Этот самый Фотти майн либлинг влетел в окошко за час до того, как пуститься б ему в бега, стал метаться по стенам, вопить и за комод падать, всем своим обличьем и колором изображая некий суровый и тайный знак. Надо было скорее устраивать птичку, оборудовать клетку знаменью, отскребать пол для символа непечатного, изничтожать гадов во имя его. Но перво-наперво кипятить воду в чайнике, искать плошку фаянсовую, рожать марки из жопы и в лавку бежать за пшеном. Затем он и захолтомился, забылся и зазаботился, а через несколько лет умер тихой и мирной смертью, в скорби после того, как Фотти попугаихой оказался, забеременел и попытался снести яйцо, такое же белое, как и сам, или, может быть, то была опухоль — и она в гузке застряла, и попугайчик до приезда скорой в мир иной отошел — побившись, потрепыхавшись, повскрикивав — заслонил сердце ладонями, лег ничком и заснул.
ТИМА
Вчера умер Тима. Вскрыл себе вены ножиком перочинным. Когда пришли к нему, дверь оказалась незапертой. Он лежал в своей прогорклой постельке, а по обе постелькины стороны стояли ведра. Первое служило при жизни парашей. Во втором он солил грибы — рыжики и горькушки. К весне грибы выедались, и ведро освобождалось. Вот и наполнились ведра руками его и кровью его.
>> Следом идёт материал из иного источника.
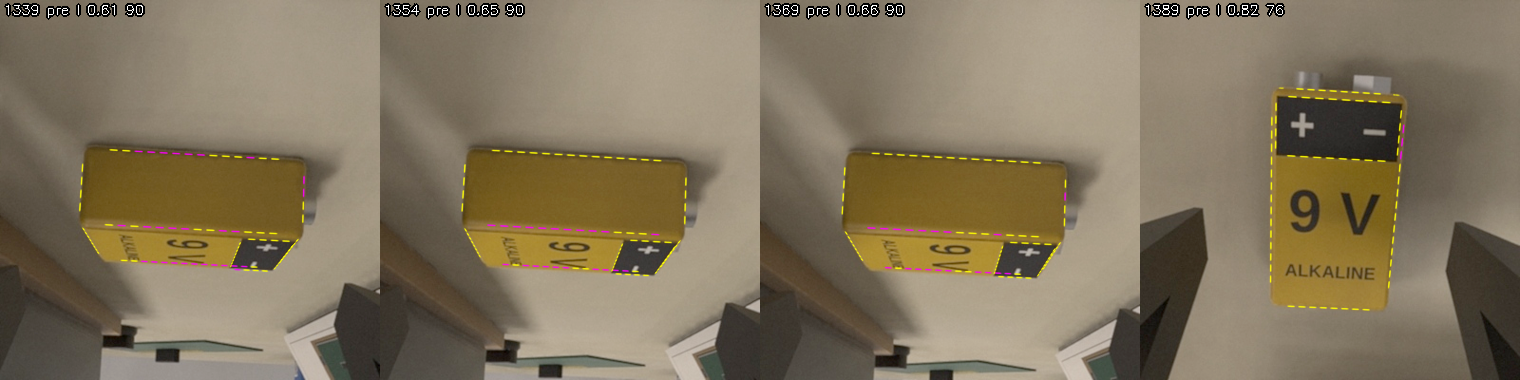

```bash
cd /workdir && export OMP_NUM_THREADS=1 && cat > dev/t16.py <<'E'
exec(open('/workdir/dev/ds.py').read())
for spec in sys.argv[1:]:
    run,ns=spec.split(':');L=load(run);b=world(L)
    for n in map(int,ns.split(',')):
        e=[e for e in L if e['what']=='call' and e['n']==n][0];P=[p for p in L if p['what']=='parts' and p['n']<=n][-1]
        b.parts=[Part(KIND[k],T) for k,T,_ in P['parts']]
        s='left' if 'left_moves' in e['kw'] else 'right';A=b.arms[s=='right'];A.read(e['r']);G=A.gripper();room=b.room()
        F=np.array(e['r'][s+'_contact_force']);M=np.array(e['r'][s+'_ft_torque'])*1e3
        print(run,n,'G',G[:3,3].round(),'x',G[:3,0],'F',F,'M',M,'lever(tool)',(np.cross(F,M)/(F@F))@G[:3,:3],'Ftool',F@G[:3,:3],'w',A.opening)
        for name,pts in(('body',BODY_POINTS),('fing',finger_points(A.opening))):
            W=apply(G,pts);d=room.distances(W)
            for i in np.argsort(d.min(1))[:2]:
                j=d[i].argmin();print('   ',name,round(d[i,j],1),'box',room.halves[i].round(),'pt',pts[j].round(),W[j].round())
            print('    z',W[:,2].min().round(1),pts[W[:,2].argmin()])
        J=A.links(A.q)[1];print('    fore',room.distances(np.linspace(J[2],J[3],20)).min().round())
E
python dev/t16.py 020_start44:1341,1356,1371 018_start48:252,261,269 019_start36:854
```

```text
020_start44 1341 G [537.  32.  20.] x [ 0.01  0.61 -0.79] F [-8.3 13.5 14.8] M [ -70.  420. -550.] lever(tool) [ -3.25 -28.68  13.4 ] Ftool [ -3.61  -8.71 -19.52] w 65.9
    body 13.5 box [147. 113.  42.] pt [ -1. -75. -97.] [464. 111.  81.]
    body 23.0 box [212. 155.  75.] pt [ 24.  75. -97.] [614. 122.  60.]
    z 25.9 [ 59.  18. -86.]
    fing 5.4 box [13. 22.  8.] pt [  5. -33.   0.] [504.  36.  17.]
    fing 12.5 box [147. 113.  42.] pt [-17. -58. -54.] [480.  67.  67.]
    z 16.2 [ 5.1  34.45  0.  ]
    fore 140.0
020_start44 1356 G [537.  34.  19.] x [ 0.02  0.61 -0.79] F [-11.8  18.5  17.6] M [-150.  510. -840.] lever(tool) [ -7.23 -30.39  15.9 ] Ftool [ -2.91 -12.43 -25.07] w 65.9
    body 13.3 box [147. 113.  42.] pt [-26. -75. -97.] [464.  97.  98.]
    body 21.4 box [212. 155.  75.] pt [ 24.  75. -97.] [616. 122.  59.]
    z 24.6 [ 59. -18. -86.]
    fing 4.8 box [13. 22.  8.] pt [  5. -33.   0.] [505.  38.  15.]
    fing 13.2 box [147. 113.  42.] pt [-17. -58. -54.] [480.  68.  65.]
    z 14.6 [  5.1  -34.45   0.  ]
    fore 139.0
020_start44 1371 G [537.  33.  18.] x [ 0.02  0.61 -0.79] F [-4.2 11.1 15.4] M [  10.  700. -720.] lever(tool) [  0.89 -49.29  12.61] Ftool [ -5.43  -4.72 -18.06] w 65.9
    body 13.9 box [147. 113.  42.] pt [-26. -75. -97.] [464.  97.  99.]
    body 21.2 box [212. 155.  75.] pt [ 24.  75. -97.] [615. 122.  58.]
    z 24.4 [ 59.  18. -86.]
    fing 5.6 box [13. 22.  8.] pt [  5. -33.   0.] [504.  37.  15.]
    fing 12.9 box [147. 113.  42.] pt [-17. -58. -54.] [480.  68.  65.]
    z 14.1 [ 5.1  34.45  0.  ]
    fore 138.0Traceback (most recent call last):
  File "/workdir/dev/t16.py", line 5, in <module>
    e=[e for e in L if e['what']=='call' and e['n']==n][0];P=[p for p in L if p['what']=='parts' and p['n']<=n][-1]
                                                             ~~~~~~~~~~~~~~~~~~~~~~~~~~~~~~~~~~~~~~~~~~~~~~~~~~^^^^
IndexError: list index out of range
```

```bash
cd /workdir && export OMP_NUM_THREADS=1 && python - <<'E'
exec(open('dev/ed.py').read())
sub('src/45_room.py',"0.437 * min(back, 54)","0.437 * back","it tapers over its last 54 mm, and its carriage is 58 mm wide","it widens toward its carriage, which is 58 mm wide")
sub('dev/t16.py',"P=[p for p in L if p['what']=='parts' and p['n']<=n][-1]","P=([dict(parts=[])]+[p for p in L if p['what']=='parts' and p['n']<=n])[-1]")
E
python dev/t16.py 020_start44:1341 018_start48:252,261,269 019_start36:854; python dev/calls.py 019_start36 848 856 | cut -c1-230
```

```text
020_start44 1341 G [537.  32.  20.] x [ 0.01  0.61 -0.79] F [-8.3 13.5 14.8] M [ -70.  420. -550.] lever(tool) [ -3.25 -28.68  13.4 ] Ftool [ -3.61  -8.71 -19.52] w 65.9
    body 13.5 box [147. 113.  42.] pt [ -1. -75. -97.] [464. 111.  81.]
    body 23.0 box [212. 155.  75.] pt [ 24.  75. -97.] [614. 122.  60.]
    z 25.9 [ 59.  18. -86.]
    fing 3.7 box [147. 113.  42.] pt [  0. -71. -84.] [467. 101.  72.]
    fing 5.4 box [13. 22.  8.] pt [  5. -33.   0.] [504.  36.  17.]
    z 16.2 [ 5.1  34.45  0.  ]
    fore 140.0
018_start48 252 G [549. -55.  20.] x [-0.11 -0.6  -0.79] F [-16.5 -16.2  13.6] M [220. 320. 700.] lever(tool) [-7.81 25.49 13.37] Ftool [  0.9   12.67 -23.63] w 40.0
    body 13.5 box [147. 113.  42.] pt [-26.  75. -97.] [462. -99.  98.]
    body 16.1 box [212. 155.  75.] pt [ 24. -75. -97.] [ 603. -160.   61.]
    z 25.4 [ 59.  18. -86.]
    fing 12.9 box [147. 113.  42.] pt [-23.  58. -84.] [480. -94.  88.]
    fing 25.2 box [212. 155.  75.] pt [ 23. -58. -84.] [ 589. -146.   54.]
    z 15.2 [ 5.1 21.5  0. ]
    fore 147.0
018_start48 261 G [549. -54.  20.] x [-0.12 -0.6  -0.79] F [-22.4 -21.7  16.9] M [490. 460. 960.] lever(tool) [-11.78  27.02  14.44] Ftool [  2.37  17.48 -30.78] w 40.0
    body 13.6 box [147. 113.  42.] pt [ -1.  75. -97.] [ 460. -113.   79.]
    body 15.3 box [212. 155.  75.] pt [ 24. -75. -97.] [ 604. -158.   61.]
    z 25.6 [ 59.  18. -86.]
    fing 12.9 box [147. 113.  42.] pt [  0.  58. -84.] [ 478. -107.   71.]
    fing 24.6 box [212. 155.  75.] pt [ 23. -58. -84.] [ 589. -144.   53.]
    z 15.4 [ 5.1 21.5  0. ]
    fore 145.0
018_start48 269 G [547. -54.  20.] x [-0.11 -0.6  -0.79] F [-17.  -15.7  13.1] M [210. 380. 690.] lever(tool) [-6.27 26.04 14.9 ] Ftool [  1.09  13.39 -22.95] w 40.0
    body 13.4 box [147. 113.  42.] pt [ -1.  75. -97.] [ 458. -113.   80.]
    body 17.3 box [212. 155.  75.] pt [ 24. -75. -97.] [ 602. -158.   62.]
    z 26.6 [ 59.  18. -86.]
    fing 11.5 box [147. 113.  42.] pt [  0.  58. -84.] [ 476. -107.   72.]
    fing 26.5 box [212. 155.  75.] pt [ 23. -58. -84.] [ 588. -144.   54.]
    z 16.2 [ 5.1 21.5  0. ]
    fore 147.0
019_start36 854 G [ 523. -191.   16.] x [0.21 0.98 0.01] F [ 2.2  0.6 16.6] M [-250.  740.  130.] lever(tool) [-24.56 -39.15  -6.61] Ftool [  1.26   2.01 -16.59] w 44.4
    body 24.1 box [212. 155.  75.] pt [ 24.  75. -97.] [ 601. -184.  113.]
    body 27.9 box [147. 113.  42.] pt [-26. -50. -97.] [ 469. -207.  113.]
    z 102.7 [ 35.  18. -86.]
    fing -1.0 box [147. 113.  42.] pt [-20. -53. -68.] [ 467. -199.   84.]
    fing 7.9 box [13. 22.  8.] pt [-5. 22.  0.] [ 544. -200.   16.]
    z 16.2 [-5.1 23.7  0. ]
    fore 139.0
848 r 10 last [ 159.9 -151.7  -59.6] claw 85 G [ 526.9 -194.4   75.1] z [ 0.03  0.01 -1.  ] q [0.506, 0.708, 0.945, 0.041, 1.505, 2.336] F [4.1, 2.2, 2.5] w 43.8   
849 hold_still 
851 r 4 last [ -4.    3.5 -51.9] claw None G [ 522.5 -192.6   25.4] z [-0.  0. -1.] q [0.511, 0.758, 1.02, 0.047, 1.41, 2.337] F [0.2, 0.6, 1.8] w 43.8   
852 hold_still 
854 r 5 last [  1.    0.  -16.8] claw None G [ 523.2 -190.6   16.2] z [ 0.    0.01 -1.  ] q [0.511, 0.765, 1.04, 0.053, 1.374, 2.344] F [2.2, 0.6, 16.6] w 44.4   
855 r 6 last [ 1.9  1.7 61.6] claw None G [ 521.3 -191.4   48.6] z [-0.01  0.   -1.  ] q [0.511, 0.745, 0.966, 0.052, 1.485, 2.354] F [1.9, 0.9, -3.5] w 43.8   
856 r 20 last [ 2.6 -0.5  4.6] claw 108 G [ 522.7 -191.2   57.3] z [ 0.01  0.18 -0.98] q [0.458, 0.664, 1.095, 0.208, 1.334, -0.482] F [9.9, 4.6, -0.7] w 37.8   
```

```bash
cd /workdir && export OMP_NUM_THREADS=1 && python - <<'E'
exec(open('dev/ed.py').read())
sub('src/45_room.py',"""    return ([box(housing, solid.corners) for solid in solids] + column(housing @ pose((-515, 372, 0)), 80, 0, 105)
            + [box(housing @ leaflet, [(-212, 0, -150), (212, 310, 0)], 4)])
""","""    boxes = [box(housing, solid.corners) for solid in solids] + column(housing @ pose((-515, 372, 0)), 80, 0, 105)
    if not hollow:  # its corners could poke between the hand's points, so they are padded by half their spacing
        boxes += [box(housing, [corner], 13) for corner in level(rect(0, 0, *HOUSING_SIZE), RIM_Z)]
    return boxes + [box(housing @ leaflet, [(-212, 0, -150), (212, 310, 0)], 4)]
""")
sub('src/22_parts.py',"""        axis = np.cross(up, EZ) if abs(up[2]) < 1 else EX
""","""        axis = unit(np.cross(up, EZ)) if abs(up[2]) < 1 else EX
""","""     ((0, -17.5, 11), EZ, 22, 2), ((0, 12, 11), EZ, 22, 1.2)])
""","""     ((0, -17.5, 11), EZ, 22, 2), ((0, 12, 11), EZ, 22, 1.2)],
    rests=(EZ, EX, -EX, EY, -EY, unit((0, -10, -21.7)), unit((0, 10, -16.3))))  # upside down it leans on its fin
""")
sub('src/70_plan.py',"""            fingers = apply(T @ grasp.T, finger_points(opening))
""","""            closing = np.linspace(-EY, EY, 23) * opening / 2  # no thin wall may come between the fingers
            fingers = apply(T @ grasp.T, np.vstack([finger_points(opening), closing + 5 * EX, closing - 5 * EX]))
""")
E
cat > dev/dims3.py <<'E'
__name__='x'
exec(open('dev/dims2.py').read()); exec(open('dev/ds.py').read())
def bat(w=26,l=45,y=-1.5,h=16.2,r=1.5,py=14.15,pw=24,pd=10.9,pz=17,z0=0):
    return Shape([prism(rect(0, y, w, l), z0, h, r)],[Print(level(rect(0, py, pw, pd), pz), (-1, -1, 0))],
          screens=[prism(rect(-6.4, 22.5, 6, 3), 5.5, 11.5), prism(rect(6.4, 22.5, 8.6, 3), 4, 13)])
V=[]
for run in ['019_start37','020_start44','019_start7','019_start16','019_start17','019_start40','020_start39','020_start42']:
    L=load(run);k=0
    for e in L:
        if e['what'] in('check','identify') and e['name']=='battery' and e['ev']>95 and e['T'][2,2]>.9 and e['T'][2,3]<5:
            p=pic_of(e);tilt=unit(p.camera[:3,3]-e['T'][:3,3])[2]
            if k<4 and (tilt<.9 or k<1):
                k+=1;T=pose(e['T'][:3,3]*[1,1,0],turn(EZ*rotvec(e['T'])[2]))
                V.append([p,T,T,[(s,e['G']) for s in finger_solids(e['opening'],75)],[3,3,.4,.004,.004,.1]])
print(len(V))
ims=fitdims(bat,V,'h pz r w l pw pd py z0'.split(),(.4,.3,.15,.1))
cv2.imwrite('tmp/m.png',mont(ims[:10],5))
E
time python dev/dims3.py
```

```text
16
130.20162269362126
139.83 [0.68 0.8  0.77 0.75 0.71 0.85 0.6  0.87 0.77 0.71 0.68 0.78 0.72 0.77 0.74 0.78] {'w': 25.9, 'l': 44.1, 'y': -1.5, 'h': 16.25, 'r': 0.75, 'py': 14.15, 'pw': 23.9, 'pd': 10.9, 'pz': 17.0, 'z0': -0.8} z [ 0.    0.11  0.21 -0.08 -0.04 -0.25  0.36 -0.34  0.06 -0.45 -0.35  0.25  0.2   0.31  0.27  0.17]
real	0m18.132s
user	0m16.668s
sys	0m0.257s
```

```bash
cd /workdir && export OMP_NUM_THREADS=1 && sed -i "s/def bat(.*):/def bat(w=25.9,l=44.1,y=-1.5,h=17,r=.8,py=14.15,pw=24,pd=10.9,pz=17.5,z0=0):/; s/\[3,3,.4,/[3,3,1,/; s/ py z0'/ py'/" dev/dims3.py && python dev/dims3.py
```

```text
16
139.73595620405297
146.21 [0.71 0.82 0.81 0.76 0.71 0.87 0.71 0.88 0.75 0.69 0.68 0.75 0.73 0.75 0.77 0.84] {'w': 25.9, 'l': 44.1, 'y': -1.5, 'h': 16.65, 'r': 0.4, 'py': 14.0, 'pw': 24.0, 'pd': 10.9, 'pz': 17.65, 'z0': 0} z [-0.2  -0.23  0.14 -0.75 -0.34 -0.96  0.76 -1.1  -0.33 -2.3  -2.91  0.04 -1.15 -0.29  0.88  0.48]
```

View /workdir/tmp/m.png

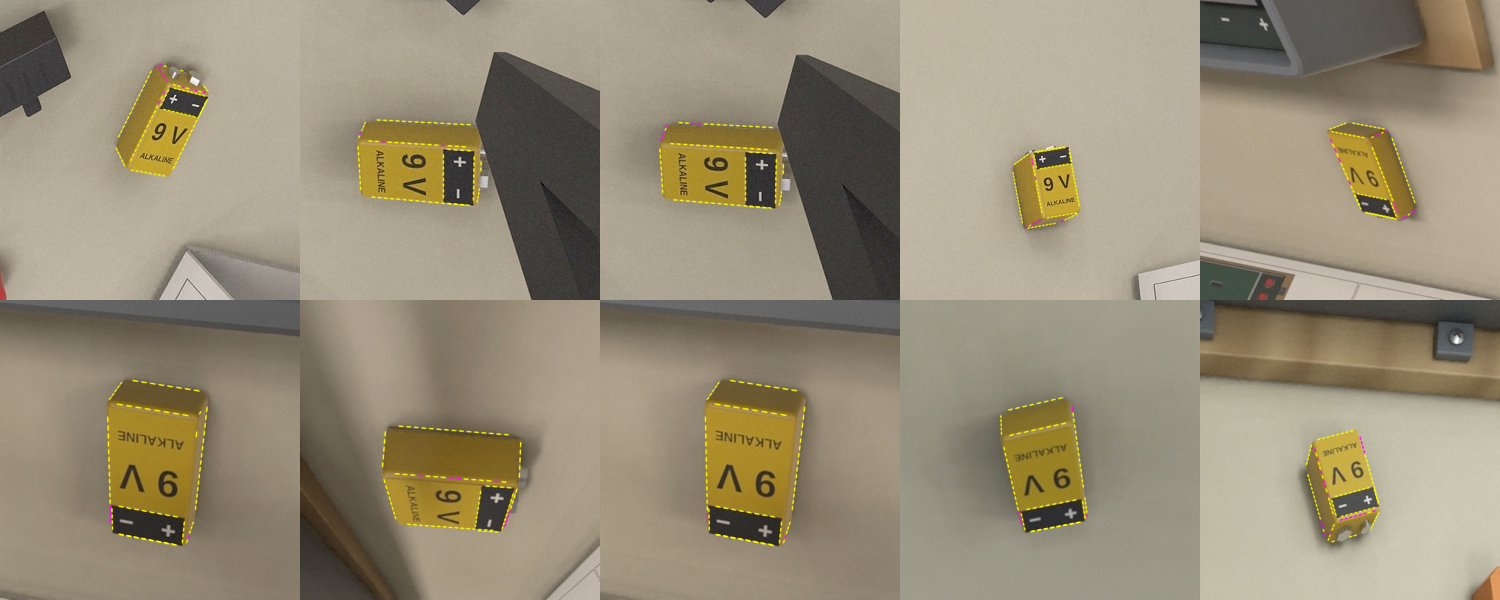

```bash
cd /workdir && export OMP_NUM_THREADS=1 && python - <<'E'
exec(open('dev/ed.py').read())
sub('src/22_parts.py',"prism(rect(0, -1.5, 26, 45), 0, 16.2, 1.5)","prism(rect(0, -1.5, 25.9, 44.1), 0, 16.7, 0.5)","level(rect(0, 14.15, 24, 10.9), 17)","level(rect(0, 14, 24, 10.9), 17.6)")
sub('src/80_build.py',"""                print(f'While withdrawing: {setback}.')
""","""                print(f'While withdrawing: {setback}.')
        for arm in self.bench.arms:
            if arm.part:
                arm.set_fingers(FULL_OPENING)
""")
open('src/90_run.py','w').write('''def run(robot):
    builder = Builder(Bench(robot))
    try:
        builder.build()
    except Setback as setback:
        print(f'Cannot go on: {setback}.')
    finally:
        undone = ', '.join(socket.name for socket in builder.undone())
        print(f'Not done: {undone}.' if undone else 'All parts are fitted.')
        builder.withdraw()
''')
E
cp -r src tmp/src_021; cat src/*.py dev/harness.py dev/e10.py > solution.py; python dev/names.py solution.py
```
«Я хочу жить в мире, где нет ни мужчин, ни женщин, но есть существа бесподобные. Но когда я гляжу в зеркало, то, помимо раздутого живота, я замечаю, что между ног у меня писька, а на груди моей сиськи. Ну что ж, с этим можно жить. Если на то пошло, то пусть болтаются, бесполезные. Но из письки моей течет, а из задницы прет. Когда захочет, тогда и прет, проклятущее. Только я зазеваюсь, а оно уже, глядь, лежит. Это не я наклал. Господи! Зарасти мне дыры мои». Да с почты еще приписал: «Здорово, Тим-Тимыч! Не ссы на меня. Прогулял я всю ночь в сапожках в полях люцерновых. Пачкал сапожки и думал о том, что дружочек твой не удался. Мыл сапожки и видел тебя наяву. Как поутру копошишься и на работу идти не желаешь. Как бреешь бородку, выросшую за неделю. Как тайком в носу ковыряешь. Как кошку в брюшко целуешь. Как смеешься, когда уличу. Спермой твоей стала слюна моя, и подмышками тминными пахнут пальцы мои. Люблю тебя, шарик ты мой новогодний. В тебя заберусь и от червя спрячусь. Ты мне и в пиздец просияешь. Ты и в благости меня сохранишь», — сверчок-печурчик, Евсей, прихехешник егоный. Член свой отрезавший и в жопу себе засовавший. Соски откусивший, пупок искромсавший. Откушенное жевавши.
Не знаю, кто в больницу звонил, кто ментов вызывал, а кто его в чувство привести попытался. Я на ту пору вышел. Потом всех, кто в комнате оказался, в ментовку забрали. Притащился я домой на редкость раздолбанным и, отворив дверь, нашел под дверью клочок: «За предстоящее оказавшееся непрезентабельным или же кажущимся непрезентабельным зрелище, пожалуйста, извините. Никуда, пожалуйста, не звоните. Хоронить, пожалуйста, подождите. Пошел поглядеть, что там с моим придурошным приключилось».